We inhabit a giant spiral-shaped galaxy that glows with hundreds of billions of stars, a colossus so massive that at least two dozen lesser galaxies revolve around it. But how did this enormous entity arise? Clues come from the Milky Way's oldest and wisest stars—those in the stellar halo, the galactic component that envelops the bright disk housing the sun.

Halo stars stand out because they formed before supernova explosions had scattered a large amount of heavy elements into the galaxy, so halo stars possess little iron. The brightest halo members are iron-poor globular star clusters, spectacular objects that can pack hundreds of thousands of old stars into a sphere just a few dozen light-years across.

Now the Hubble Space Telescope has found that an individual halo star is even older than these ancient star cities and is thus an ideal time capsule passed down from the Milky Way's birth. "This is a really elegant piece of work," says Gerry Gilmore, an astronomer at the University of Cambridge in England who was not affiliated with the researchers. "They've done as good a job as it is possible to do."

Despite its importance, the stellar halo constitutes just a thousandth of the Milky Way's total mass. Although the halo extends far beyond the disk, most of its stars lie closer to the galaxy's center than we do, so globular clusters abound in constellations toward the galactic center, such as Scorpius and Sagittarius.
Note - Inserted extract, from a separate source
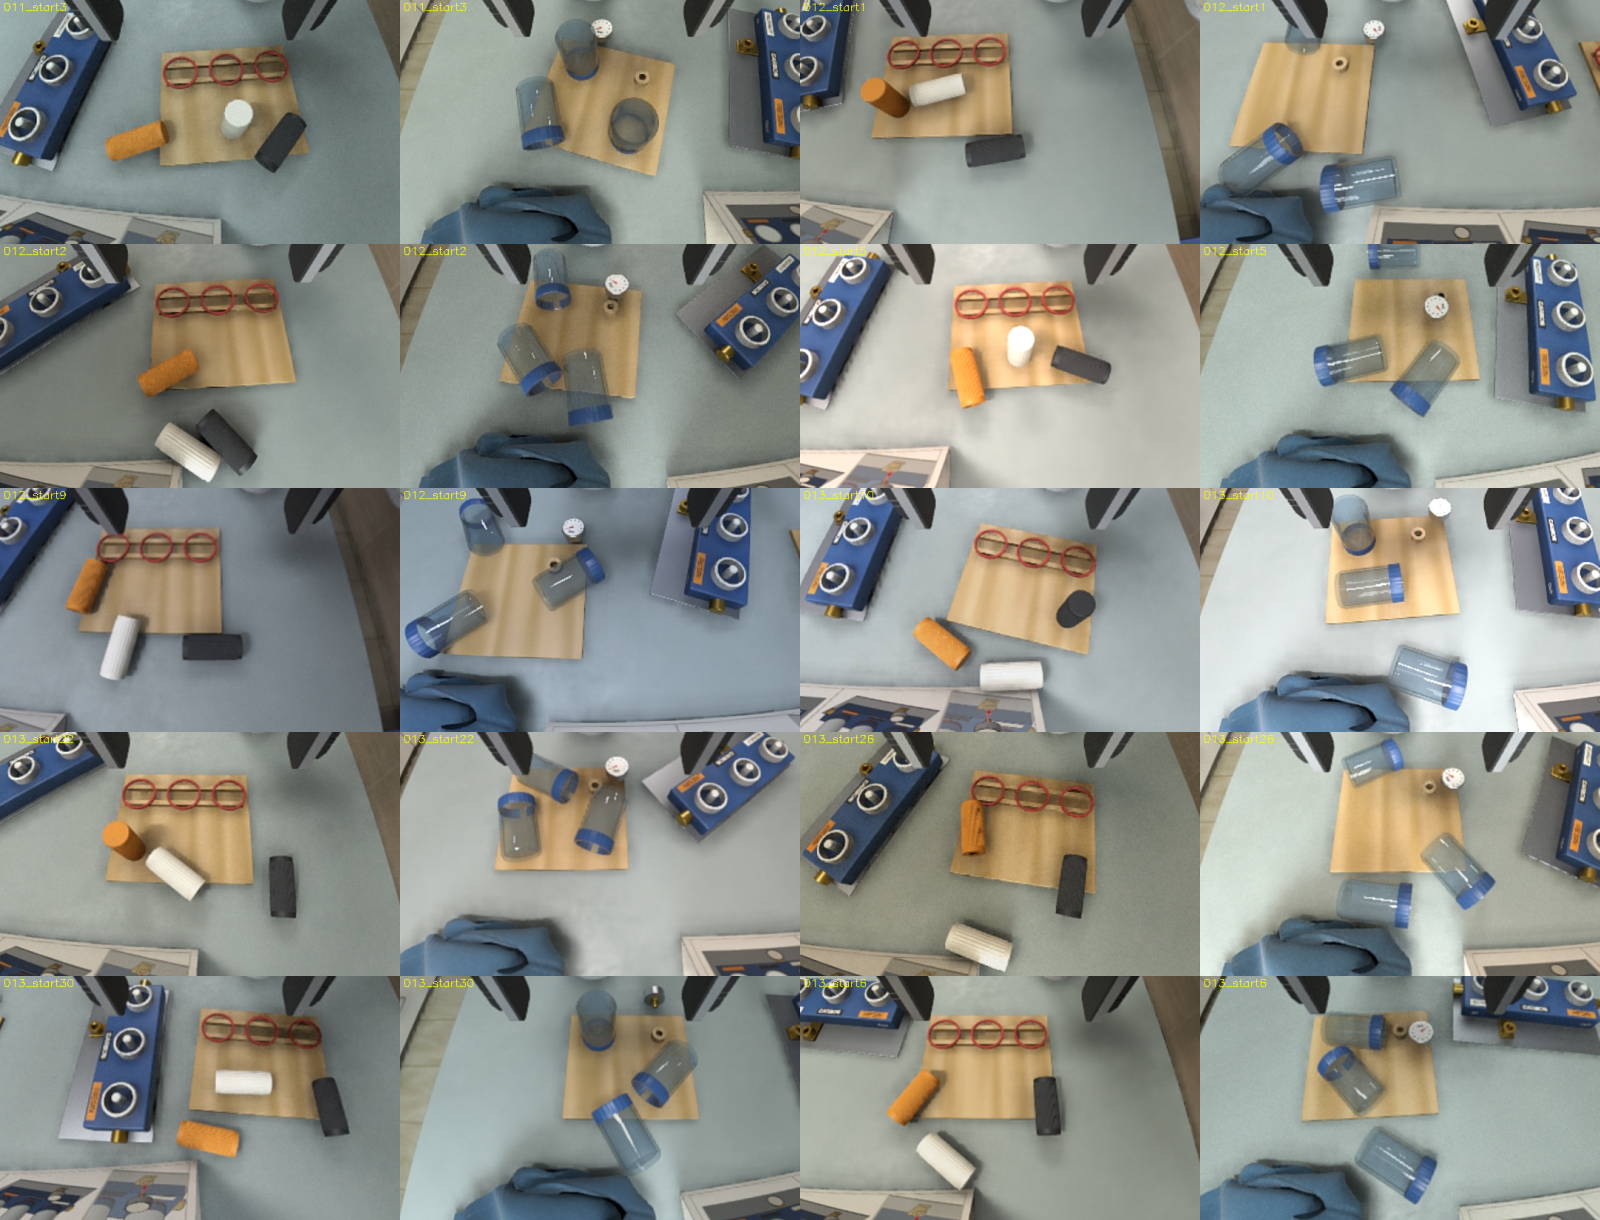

Don VandenBerg, an astronomer at the University of Victoria in British Columbia, and his colleagues measured the ages of two halo stars in the constellation Libra. Neither star belongs to a globular cluster, and both are subgiants—stars that are transitioning from the main-sequence stage in which our sun shines to the red-giant stage, when a star is much larger. The astronomers chose these stars because at a given temperature subgiants of different ages have different luminosities, so measuring the latter reveals the former.

VandenBerg's team used Hubble to determine that one of the halo stars, named HD 140283, is about 190 light-years from Earth. The distance revealed how much light the star emits. Models of stellar evolution indicate the star should attain this luminosity at an age of 14.3 billion years. That's slightly older than the 13.8-billion-year-old universe but the stellar age is uncertain by 0.8 billion years, so there's no conflict.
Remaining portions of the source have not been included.